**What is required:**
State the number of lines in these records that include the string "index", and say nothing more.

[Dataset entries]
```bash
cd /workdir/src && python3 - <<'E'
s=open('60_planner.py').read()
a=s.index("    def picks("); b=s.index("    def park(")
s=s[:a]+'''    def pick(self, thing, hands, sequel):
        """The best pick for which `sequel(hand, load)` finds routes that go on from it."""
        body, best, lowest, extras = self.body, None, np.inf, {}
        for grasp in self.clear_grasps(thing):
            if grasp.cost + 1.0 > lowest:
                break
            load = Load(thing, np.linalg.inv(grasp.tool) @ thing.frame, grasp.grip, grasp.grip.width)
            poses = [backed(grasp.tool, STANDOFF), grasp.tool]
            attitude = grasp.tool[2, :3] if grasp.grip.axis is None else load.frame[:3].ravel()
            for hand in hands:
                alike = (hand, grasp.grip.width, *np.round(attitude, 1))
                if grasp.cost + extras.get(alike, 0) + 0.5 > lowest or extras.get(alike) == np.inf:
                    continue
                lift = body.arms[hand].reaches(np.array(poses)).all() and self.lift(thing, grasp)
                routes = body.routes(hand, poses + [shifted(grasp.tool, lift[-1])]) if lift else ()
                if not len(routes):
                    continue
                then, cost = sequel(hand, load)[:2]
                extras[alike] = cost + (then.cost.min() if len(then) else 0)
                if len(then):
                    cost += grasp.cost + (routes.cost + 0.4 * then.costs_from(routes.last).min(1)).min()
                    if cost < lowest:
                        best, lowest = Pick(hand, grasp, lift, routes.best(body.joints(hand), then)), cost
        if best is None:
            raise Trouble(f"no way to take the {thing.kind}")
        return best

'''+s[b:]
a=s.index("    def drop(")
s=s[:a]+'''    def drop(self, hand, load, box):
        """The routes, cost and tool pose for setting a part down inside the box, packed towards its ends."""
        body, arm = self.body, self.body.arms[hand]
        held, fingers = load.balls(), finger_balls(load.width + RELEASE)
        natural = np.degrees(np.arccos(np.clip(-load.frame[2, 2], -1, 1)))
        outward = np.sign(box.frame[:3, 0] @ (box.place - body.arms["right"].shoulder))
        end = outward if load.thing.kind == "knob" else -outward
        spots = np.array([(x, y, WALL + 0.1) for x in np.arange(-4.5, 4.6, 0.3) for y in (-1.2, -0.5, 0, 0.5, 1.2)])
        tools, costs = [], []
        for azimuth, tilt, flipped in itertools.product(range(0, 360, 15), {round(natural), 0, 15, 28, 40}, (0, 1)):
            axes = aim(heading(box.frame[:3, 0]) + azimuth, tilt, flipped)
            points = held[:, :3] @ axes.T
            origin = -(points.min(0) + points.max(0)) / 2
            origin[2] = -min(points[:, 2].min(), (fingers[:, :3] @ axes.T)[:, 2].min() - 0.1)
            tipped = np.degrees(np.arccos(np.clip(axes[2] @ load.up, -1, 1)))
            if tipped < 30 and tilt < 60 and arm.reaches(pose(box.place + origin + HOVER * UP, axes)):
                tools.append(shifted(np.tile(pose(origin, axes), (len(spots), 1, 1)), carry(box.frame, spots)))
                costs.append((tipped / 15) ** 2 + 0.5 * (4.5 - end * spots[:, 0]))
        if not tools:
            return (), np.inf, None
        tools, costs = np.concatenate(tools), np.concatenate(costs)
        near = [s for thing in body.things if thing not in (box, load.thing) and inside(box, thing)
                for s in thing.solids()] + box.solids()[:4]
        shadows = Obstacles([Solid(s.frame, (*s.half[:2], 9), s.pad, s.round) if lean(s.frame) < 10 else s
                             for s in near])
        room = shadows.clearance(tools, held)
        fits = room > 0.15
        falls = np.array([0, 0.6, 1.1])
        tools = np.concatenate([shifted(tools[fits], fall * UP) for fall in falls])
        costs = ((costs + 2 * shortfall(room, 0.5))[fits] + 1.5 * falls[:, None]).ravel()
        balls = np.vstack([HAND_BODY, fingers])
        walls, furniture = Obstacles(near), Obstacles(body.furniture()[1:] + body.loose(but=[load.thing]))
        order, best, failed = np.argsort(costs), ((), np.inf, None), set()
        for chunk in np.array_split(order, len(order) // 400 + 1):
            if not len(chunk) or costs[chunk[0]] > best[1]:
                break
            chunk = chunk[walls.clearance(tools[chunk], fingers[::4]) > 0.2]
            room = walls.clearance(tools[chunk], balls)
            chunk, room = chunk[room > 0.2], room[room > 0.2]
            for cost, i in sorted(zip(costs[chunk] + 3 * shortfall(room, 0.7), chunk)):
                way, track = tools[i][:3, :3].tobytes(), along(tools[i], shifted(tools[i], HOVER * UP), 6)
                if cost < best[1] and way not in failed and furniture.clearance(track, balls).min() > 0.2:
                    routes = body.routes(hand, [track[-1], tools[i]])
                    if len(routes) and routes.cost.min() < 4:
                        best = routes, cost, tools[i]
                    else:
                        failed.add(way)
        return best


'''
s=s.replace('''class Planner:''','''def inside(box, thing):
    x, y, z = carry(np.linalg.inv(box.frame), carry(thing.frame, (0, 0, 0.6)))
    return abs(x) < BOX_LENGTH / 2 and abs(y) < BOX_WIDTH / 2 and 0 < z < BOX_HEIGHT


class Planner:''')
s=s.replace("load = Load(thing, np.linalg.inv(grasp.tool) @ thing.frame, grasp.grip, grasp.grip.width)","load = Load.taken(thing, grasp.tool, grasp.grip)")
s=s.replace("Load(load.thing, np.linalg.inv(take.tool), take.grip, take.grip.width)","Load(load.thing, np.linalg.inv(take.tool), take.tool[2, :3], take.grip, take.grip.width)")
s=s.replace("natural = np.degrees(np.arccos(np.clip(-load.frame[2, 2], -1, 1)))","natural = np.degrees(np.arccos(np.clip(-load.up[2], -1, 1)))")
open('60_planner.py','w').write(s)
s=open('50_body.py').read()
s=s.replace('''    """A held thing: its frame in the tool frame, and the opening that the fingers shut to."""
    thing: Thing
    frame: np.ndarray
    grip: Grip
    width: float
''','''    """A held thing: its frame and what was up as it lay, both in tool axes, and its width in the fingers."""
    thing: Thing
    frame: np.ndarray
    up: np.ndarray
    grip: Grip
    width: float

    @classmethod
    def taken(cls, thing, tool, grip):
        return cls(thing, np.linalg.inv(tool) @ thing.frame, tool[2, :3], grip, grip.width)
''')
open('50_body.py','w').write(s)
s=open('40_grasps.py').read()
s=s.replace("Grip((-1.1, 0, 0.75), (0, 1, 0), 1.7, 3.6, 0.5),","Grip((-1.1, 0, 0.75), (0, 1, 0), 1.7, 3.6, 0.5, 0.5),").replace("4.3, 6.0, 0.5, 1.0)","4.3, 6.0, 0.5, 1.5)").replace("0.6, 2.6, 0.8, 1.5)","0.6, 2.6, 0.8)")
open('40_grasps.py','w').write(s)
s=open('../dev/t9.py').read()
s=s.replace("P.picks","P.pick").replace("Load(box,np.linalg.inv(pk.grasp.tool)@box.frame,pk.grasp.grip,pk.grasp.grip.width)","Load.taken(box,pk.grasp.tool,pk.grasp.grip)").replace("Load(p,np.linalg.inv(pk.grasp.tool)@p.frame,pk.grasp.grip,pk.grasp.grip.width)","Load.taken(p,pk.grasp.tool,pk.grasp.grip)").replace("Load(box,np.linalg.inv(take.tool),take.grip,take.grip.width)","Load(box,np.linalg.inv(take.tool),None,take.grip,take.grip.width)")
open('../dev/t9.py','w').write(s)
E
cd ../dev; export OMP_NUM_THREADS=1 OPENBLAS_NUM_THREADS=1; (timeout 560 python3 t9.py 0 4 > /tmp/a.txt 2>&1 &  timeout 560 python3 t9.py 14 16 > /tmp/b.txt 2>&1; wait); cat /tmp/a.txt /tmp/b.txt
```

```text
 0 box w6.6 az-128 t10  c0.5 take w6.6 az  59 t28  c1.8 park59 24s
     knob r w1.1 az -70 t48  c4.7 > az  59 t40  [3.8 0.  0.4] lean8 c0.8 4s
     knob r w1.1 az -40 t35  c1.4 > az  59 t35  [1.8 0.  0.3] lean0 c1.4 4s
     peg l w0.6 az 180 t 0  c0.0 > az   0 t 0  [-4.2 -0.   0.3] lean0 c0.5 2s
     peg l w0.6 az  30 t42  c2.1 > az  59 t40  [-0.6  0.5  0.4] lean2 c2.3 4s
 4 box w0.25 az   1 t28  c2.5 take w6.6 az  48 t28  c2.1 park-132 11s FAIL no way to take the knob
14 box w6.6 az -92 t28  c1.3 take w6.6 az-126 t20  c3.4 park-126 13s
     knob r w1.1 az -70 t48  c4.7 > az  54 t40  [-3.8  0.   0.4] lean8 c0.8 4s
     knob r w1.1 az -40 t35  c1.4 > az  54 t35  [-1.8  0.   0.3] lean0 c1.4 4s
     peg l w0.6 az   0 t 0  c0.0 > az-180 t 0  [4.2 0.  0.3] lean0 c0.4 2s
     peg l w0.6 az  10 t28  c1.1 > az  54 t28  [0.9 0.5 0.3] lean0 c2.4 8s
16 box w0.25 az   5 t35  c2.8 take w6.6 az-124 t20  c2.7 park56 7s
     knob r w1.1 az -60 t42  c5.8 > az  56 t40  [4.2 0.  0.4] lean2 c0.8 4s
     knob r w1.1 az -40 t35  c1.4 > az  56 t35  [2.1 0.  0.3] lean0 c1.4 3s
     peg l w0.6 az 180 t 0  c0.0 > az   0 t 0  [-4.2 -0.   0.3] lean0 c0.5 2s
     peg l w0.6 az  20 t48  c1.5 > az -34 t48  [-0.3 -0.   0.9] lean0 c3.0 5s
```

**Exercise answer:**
2